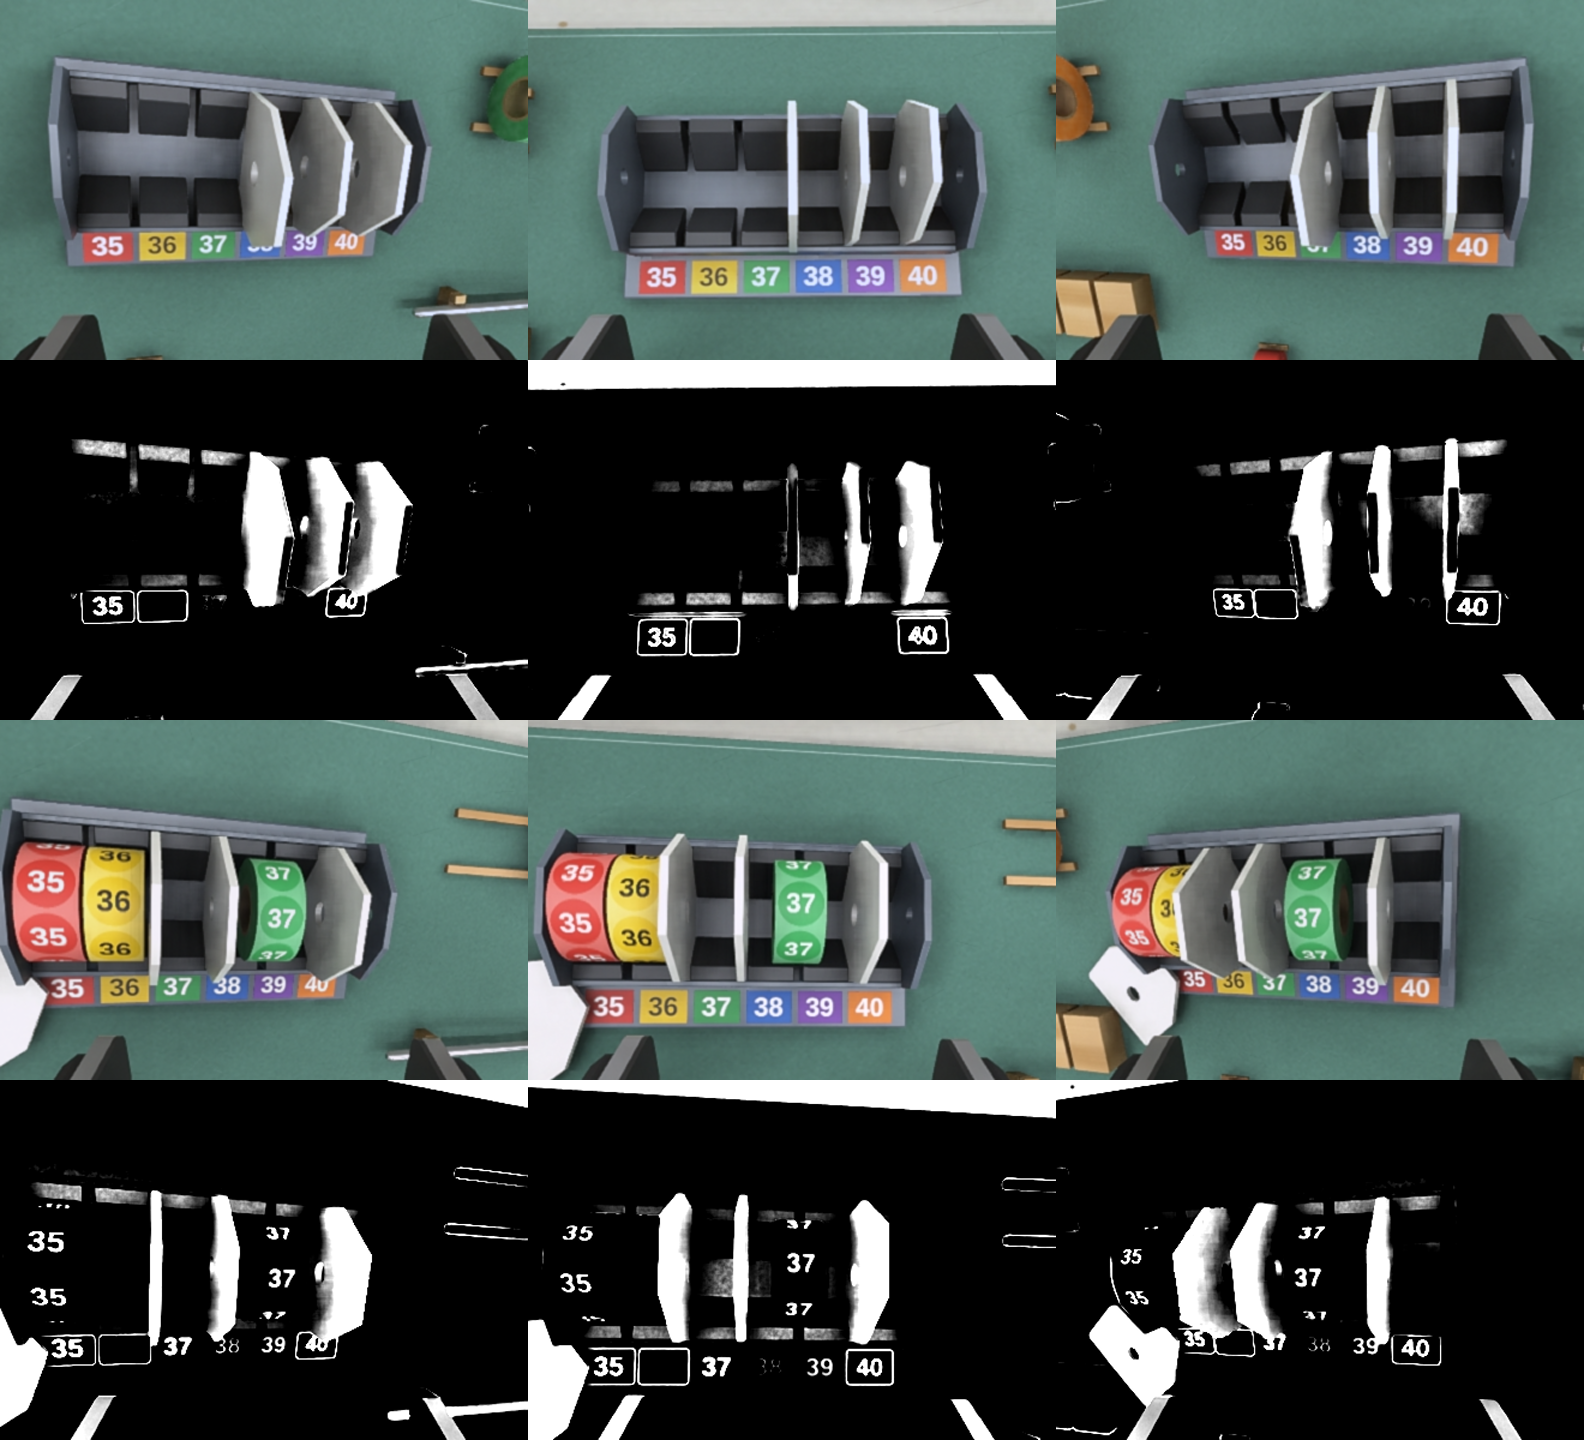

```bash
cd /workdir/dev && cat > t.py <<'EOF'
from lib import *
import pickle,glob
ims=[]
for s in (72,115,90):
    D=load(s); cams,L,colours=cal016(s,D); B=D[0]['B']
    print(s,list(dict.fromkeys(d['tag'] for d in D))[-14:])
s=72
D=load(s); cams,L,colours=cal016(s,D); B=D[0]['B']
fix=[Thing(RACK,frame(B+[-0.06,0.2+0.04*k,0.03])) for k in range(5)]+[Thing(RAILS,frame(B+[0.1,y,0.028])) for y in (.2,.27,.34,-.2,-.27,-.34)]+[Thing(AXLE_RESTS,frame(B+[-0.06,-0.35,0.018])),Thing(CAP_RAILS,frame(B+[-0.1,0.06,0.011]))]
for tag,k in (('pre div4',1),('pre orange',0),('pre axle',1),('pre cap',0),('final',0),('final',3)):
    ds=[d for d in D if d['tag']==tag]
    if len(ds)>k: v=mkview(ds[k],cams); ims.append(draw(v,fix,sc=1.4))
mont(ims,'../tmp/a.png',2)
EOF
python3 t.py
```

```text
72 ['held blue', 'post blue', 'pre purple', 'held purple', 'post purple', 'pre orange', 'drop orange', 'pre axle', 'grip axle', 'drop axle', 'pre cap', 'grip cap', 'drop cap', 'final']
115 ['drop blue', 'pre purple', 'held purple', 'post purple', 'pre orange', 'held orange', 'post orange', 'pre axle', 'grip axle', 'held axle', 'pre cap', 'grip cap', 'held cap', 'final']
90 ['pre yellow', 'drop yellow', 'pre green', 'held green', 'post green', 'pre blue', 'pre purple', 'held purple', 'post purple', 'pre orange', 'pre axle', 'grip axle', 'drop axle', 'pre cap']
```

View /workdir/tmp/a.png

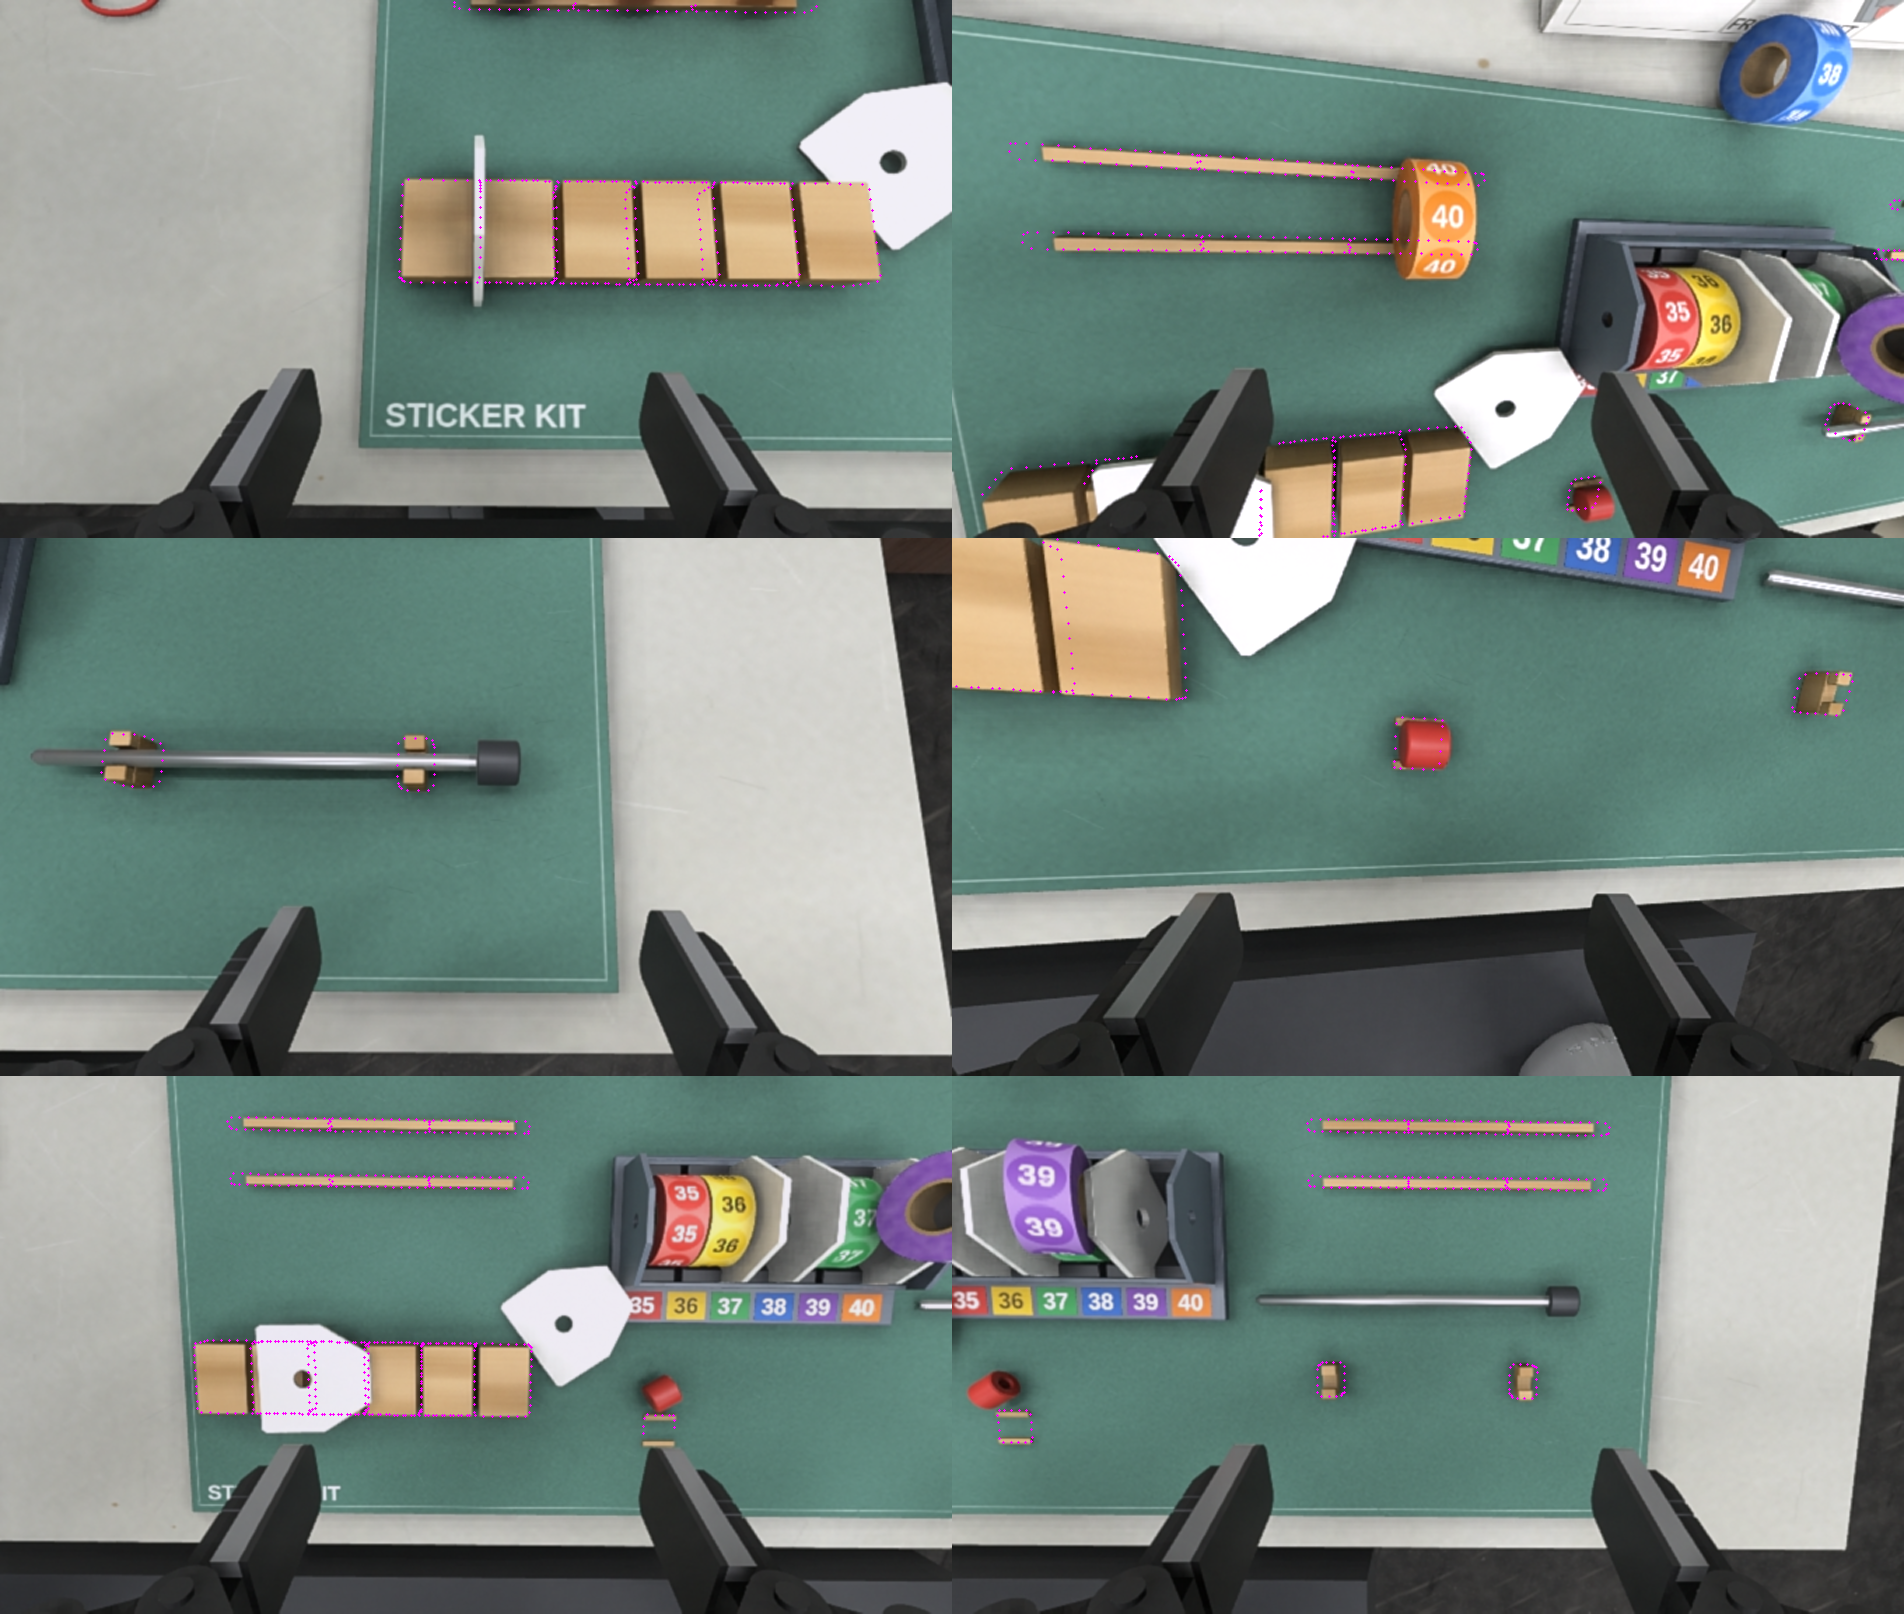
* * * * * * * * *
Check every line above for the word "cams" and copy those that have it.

    D=load(s); cams,L,colours=cal016(s,D); B=D[0]['B']
D=load(s); cams,L,colours=cal016(s,D); B=D[0]['B']
    if len(ds)>k: v=mkview(ds[k],cams); ims.append(draw(v,fix,sc=1.4))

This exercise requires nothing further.